1 yıl önce Silivri, 1 Nisan sabahına CHP'nin bir dönem aradan sonra yeniden kazandığı bir zaferle ve Bora Balcıoğlu'nun Belediye Başkanlığıyla uyandı. Şimdi bir bayram sabahındayız. Geriye dönüp bir yıllık iktidarın muhasebesini yapma zamanı.
Silivri'de iktidar, birinci yıl dönümünde “kazandık” hatırlatması yaparken; muhalefet ise sekteye uğrayan hizmet ve yatırımlardan söz ediyor. Herkes de Bora Balcıoğlu'nun ve CHP'nin daha çok hizmet ve yatırım için tercih edilmediğinin farkında aslında. Daha önemlisi; hükümet desteği olmaksızın ve önümüzde uzunca bir süre daha seçim takvimi olmadan, 2019-2024 döneminde kazandırılanların üstüne çıkmanın kolay olmayacağını biliyordu zaten.
Başka bir gerçeğimiz daha var: Balcıoğlu'nun zaferi sadece projeyle, vaatle ya da stratejiyle açıklanamaz.

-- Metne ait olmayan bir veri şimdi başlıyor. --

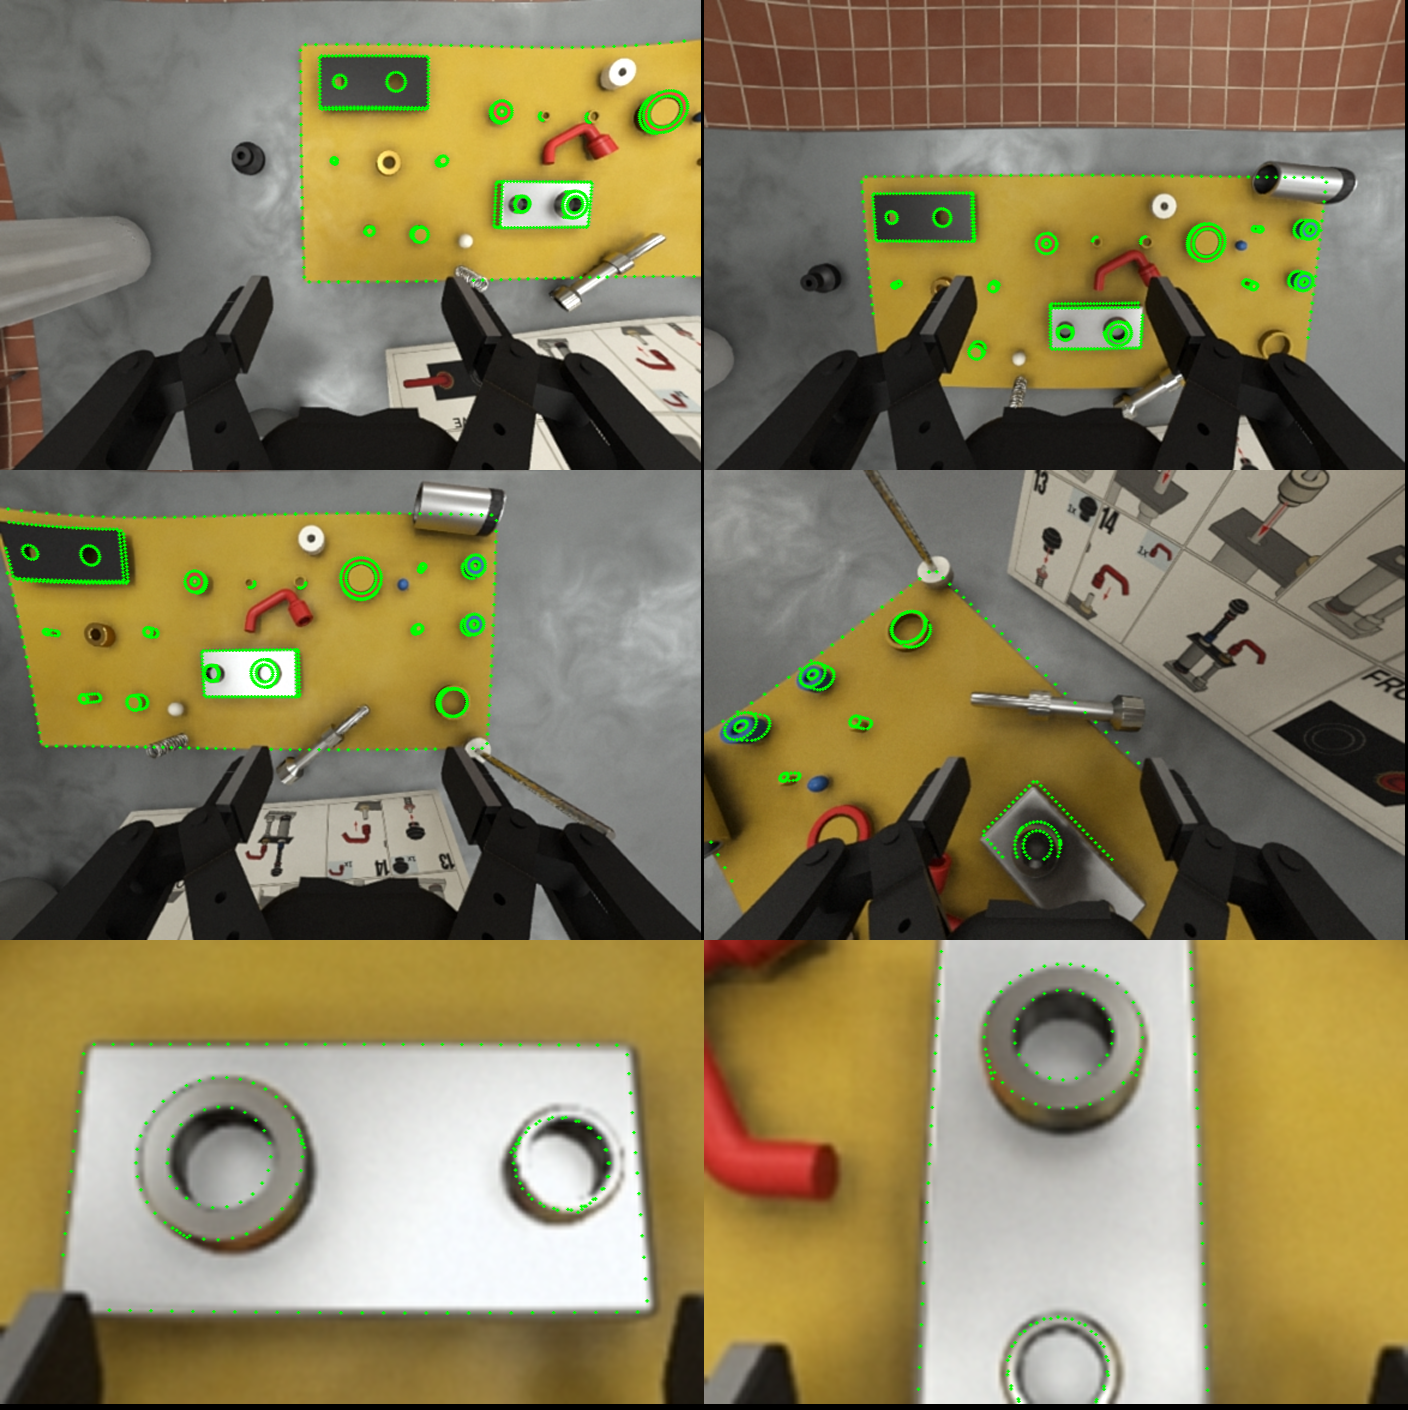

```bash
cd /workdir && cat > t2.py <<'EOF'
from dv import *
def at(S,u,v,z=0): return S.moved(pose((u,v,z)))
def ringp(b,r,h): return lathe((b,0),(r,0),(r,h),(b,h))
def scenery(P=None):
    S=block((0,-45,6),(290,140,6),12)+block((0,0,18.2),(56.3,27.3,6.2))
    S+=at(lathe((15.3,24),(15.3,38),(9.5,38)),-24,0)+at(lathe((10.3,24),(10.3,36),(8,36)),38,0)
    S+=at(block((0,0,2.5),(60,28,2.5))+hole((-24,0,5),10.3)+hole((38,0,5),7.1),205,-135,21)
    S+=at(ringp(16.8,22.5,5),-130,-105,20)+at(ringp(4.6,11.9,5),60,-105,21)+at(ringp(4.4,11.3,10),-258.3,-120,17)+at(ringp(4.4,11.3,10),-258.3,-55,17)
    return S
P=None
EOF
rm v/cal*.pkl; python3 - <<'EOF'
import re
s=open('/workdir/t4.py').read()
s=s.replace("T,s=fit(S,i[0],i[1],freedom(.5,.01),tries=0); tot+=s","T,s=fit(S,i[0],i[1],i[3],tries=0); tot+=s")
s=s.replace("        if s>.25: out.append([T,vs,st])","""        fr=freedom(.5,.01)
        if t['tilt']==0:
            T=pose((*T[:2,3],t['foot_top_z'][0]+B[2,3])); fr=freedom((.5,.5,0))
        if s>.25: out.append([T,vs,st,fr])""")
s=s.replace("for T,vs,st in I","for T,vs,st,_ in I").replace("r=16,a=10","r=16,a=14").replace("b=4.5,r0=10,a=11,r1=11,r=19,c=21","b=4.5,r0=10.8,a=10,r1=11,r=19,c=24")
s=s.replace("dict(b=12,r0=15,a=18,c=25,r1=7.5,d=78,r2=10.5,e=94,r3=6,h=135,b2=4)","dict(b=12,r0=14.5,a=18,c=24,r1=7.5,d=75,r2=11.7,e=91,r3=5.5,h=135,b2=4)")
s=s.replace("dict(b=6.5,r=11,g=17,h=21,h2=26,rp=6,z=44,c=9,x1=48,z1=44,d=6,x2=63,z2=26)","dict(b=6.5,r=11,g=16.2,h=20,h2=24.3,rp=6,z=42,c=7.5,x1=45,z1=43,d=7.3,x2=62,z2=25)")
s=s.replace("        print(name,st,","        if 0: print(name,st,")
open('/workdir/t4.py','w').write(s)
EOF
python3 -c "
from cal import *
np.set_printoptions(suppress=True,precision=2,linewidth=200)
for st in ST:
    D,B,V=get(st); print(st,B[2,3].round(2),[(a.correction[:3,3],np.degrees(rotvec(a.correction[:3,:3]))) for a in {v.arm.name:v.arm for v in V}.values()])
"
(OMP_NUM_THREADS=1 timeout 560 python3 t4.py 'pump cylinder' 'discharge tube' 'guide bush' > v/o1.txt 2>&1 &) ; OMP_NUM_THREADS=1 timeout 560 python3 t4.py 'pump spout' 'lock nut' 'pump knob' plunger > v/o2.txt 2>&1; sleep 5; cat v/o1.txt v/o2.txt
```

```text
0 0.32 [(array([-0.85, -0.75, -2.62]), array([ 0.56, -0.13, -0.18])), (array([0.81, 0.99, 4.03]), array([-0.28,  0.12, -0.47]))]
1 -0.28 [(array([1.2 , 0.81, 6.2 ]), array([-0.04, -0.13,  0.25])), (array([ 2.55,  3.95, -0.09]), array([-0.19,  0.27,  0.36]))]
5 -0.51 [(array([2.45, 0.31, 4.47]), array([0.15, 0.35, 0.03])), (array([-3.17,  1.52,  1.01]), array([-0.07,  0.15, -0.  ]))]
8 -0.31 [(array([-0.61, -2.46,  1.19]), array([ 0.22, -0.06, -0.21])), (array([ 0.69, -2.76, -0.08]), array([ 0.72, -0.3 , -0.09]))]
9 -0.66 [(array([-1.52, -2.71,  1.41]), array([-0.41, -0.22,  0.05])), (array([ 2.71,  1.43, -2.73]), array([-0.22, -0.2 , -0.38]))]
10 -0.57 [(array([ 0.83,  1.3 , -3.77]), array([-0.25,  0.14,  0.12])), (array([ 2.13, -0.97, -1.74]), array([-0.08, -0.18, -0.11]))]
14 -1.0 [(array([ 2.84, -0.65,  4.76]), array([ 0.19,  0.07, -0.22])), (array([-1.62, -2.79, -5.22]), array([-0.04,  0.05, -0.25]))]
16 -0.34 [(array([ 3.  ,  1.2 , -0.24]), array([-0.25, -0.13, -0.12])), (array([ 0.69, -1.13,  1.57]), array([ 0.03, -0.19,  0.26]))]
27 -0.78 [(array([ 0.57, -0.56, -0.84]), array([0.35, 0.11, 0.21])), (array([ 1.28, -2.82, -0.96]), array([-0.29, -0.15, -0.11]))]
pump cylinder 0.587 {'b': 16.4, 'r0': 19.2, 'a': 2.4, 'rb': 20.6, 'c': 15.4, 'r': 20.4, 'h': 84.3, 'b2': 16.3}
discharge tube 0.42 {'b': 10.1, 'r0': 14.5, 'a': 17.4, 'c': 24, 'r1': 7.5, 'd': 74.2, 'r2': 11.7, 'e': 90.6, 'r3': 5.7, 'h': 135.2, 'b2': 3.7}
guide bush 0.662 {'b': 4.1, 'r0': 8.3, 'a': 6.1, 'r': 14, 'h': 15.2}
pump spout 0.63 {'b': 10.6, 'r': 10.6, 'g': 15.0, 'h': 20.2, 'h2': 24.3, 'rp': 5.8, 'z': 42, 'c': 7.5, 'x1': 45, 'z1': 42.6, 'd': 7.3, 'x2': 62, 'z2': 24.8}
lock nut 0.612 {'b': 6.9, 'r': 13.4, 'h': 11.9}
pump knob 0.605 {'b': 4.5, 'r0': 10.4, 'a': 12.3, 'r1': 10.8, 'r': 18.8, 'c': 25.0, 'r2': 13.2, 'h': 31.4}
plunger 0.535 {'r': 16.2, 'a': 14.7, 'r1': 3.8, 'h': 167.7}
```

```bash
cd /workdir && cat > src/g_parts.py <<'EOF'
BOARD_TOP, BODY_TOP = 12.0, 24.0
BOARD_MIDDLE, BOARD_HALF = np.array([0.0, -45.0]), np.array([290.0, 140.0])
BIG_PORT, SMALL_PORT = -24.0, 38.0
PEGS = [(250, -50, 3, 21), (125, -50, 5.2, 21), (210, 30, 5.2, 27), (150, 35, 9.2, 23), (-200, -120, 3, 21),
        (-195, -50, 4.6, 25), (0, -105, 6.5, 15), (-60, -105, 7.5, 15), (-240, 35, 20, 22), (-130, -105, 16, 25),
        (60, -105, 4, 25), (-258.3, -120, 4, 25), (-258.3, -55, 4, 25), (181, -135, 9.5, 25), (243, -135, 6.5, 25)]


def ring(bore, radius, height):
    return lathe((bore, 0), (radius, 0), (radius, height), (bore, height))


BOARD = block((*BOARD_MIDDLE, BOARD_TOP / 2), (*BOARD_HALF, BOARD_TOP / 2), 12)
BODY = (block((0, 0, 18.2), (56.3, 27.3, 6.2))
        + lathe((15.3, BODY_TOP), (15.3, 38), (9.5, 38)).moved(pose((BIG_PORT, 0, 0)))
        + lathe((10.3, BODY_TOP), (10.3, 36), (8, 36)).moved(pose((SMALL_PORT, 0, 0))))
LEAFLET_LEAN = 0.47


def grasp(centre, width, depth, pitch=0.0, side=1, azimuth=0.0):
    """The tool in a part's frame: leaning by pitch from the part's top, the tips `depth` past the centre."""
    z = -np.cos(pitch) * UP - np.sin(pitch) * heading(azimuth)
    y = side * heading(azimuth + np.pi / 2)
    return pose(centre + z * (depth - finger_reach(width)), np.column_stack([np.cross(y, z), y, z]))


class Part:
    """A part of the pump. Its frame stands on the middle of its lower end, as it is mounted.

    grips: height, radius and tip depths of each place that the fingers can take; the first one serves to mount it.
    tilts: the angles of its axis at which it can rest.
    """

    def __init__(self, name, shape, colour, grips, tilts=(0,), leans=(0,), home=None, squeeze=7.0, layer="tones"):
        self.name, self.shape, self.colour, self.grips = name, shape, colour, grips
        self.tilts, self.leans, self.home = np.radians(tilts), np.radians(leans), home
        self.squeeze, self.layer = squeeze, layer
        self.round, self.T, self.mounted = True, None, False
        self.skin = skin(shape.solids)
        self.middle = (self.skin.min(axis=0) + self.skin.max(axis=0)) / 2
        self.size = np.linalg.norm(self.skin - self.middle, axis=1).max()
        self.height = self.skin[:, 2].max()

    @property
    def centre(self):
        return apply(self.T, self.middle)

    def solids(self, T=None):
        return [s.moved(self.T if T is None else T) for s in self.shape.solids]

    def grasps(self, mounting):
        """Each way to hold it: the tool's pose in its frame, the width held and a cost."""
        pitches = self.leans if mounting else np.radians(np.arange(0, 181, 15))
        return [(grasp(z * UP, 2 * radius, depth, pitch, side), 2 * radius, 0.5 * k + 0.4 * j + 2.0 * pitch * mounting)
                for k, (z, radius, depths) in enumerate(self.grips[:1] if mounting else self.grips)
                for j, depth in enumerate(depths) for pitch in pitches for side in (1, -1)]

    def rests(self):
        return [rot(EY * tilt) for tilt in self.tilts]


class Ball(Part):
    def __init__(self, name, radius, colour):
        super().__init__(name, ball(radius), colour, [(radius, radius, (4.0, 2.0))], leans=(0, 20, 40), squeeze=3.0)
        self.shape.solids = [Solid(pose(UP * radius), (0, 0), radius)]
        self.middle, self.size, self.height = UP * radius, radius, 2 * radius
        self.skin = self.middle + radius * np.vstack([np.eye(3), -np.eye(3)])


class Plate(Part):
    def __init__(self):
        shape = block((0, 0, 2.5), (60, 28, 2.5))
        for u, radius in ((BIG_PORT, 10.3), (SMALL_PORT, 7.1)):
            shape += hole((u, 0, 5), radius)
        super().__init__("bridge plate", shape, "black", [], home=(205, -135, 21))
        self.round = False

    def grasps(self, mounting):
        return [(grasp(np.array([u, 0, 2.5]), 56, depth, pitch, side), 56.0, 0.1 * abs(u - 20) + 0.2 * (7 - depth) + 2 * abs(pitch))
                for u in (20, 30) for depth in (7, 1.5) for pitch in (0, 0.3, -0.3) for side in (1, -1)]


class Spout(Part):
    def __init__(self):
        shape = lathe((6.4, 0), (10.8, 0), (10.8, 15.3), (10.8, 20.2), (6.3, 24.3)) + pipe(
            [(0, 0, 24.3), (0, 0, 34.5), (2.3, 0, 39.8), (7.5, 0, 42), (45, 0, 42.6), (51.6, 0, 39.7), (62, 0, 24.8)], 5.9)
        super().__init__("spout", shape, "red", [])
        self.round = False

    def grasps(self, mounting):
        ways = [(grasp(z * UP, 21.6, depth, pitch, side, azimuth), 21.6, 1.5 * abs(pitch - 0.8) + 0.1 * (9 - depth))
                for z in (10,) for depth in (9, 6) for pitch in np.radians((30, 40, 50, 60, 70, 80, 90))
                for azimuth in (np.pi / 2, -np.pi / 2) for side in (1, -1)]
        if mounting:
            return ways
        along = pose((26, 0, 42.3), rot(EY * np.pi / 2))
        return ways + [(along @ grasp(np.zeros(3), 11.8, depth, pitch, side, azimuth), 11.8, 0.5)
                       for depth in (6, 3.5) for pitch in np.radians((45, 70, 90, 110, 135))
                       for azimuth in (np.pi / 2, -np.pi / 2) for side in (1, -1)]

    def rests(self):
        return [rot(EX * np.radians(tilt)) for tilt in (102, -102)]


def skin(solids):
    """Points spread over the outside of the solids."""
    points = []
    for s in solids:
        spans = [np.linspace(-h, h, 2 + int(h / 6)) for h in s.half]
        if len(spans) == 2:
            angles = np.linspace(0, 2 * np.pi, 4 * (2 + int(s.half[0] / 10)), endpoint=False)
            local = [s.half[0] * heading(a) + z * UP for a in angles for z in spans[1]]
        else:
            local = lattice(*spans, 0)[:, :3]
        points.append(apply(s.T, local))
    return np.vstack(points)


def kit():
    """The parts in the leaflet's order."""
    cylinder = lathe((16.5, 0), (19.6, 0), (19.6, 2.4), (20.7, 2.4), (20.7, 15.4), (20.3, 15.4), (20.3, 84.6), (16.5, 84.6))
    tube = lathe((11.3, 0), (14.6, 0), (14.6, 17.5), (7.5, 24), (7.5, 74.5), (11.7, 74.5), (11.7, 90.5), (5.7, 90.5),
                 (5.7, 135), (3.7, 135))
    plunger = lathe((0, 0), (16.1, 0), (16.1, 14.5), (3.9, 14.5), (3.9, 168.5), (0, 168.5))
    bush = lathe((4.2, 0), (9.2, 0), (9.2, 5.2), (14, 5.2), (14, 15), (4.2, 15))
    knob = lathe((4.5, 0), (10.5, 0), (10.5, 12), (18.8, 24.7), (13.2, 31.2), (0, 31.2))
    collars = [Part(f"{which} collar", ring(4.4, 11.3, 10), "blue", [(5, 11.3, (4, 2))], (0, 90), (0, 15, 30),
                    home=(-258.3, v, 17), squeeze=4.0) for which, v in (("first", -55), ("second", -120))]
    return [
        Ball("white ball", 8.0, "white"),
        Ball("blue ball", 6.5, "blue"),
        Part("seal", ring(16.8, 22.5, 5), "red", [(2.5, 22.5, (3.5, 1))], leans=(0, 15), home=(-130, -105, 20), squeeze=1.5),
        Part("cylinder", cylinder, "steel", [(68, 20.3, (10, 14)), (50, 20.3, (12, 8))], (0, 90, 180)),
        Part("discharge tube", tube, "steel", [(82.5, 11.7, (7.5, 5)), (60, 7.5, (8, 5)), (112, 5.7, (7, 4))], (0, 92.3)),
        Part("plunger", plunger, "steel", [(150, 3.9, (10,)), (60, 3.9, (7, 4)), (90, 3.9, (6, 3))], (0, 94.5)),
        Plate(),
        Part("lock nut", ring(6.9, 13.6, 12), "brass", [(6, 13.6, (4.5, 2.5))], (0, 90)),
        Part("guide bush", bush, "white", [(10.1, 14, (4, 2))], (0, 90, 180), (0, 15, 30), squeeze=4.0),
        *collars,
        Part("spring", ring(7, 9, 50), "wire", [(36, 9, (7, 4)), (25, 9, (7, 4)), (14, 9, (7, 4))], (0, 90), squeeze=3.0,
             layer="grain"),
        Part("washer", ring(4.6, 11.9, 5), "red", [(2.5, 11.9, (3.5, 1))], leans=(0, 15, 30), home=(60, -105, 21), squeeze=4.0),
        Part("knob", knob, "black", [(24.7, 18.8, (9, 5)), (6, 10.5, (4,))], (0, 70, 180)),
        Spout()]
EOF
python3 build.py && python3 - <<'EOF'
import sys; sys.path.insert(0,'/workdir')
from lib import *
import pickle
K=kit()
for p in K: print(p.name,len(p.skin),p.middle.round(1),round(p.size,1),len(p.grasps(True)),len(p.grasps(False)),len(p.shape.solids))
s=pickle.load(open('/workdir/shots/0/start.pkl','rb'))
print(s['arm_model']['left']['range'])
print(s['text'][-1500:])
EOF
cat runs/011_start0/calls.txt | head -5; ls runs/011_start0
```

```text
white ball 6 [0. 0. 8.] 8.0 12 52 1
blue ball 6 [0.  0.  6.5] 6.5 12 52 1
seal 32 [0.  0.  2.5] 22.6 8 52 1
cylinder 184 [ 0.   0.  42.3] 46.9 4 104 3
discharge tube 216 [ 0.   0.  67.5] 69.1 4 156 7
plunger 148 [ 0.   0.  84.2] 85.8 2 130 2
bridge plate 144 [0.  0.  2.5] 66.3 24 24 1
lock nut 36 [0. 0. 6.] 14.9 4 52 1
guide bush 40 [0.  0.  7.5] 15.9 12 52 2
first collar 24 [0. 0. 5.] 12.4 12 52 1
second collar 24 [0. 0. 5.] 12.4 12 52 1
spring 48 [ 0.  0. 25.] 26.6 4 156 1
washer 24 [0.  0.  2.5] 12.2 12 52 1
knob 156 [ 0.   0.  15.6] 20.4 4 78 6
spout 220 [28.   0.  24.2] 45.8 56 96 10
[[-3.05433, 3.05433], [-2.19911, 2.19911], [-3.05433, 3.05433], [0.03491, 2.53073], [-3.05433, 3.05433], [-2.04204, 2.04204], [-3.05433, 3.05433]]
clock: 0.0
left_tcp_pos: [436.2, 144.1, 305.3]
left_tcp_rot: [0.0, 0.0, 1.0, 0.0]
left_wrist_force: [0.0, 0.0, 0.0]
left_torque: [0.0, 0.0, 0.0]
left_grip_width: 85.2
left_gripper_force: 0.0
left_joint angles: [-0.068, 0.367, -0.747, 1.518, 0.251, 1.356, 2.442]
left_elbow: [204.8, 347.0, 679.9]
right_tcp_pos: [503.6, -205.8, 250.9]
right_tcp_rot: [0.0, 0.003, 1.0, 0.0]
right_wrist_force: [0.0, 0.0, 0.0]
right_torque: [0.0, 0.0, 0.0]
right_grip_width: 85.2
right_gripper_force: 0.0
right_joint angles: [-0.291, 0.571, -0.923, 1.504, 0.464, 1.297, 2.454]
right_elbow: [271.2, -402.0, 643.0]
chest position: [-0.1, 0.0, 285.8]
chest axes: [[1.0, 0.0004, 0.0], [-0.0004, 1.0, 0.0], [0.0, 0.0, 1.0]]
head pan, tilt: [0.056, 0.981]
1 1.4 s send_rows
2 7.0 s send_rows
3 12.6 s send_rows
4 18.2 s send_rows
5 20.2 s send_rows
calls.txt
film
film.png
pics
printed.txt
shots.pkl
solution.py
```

Genel iktidardan duyulan hoşnutsuzluk, Cumhur İttifakı'ndaki kırılmalar ve önceki yönetim tarzına verilen tepki, Silivri'de farklı bir sonucu beraberinde getirdi. Ve en önemlisi, Ekrem İmamoğlu'nun siyasi rüzgârıyla şişen yelkenler Balcıoğlu'nun gemisini bir adım öne taşıdı.
Ancak şimdi o rüzgâr dindi ve kaptanın ne kadar iyi yönettiği önem kazandı.
Birinci yıl, her yeni iktidar için sancılıdır. Görevi devralmak, sistemi kurmak, yeni yönetim şemasıyla planlamayı oturtmak zaman alır. Bu süre zarfında yönetim bazen yavaşlar, bazen de içe kapanır. Üstelik Balcıoğlu'nun dezavantajı sadece içeriden değil, dışarıdandı da. İBB üzerinden sürdürülen genel iktidar hesaplaşması, yereldeki ilerleyişin önüne birtakım engeller koydu ve bu da devam edecek gibi görünüyor.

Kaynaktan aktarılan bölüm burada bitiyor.